This is the second in a follow-up series to “Whose advice can you trust?” The series defines and discusses the roles of Massachusetts professionals that are available as advisors to home buyers and sellers.
If you read last week’s blog, I hope that you read the unadulterated version of the disclosure that agents are required to give buyers or sellers at the first personal meeting with them to discuss a specific property.
There is also a “consumer fact sheet” worth reading although it doesn’t address “designated agency” which occurs when the agents for the buyer and seller within the same agency are designated by the manager or another agent (i.e. an agent that was holding an open house). Those agents represent their individual clients and the agency (typically represented by the broker or manager) acts as a dual agent.
On their disclosure forms, agencies that practice dual and designated agency indicate; “only the real estate agent listed below represents the consumer named in this form (designated seller or buyer agency). In this situation any firm or business listed above and other agents affiliated with the firm or business do not represent you and may represent another party in your real estate transaction.”
Less than one percent of Massachusetts’ agencies practice either “exclusive agency” or “single agency”. “Exclusive buyer agencies” represent only buyers or only sellers ALL of the time. “Single party agencies” represent only one party (either the buyer(s) or seller(s) but never both in the same transaction. Their disclosures indicate “the real estate agent listed below, the real estate firm or business listed above and all other affiliated agents have the same relationship with the consumer named herein (seller or buyer agency, not designated agency).”

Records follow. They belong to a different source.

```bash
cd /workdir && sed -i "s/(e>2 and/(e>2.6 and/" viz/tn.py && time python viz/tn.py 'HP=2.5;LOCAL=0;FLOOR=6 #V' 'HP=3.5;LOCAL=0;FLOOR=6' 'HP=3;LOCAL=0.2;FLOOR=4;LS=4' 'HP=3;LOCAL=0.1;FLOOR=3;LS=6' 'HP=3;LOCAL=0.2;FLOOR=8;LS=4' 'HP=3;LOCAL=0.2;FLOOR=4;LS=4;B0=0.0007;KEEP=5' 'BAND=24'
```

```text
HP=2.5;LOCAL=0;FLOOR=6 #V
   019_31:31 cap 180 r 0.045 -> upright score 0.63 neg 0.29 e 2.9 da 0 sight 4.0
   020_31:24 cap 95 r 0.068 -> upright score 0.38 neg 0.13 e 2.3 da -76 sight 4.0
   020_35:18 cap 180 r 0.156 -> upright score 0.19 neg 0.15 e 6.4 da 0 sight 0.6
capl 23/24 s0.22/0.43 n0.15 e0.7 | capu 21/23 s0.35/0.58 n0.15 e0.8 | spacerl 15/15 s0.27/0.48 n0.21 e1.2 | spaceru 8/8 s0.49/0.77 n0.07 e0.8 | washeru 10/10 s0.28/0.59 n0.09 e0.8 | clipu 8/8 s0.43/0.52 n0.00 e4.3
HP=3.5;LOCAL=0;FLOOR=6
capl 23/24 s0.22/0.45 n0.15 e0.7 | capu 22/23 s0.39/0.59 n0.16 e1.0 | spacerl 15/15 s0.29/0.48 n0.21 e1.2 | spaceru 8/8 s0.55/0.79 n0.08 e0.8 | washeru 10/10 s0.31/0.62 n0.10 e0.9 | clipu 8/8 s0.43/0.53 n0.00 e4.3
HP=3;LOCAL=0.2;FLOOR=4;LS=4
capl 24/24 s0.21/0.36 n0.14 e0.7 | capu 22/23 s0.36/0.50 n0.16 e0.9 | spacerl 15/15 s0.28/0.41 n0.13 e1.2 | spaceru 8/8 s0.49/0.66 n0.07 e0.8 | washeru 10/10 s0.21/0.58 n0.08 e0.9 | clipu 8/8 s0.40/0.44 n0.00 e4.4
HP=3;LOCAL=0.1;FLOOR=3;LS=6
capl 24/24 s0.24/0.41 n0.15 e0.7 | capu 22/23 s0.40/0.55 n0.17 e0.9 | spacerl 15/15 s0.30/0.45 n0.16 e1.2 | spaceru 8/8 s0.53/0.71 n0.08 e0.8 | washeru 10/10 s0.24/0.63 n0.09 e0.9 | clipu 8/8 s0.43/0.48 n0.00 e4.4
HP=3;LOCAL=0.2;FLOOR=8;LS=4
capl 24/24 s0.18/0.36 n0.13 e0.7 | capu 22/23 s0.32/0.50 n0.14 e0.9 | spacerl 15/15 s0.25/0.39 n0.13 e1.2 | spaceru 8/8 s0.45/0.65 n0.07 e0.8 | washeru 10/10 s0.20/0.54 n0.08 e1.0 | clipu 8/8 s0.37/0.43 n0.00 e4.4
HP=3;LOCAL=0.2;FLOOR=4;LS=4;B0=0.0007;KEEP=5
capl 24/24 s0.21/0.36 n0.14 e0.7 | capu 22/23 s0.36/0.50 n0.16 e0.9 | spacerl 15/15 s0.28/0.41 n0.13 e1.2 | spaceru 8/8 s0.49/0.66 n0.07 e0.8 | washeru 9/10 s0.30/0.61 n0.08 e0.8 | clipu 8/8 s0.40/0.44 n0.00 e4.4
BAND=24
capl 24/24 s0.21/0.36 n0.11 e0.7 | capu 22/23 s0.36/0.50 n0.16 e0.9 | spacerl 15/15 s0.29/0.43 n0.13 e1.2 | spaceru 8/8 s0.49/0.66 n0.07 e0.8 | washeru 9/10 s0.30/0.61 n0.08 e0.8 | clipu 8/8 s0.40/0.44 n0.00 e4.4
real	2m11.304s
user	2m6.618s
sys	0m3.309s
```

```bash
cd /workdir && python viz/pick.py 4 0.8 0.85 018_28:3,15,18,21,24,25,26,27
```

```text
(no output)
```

OK, enough technicalities, although they are important. Now that we know who agents can represent, the question becomes; what do they actually do? Past comments indicate that there’s confusion about the role(s) of agent(s) and what they should know.
In Massachusetts, if you engage an agent to represent your interests, that agent must provide you with:
undivided loyalty, reasonable care, disclosure, obedience to lawful instruction, confidentiality and accountability. The agent must put their buyer or seller client’s interests first and negotiate for the best price and terms for their client. Despite that, agents must still disclose “known material defects” in the real estate.
Consider that a seller’s agent that must be loyal to the client and keep the seller’s business confidential unless the seller permits disclosure. On the other hand, the agent must disclose “known material defects in the real estate”.
What do agents do when required to be loyal to their seller-clients and still disclose “material defects” that might hurt their seller-client? There are two schools of thought. The first is “when in doubt, disclose everything” to avoid a potential lawsuit later (not to mention being fair to buyers). The second is that “what you don’t know can’t hurt you”, so agents don’t ask, sellers don’t tell and buyers must get their own answers from inspections or their own research.
Some agents make it a point not to know and not to tell. Some avoid the issue by never being present. (They don’t come to showings, inspections or closings. Whether that’s to avoid potential disclosures, liability, or just laziness, I don’t know. It made discussing inspection issues that the agent had not seen very difficult and my clients almost walked away in frustration.) Some agents disclose everything and their sellers provide disclosure forms for their buyer’s signature.
What do you think the listing agent’s responsibilities are?
How do you think that “material defects” should be dealt with?
Do you think that there is a minimum threshold of responsibility, knowledge and disclosure that should be required of listing agents or should everything be handled on a case-by-case basis?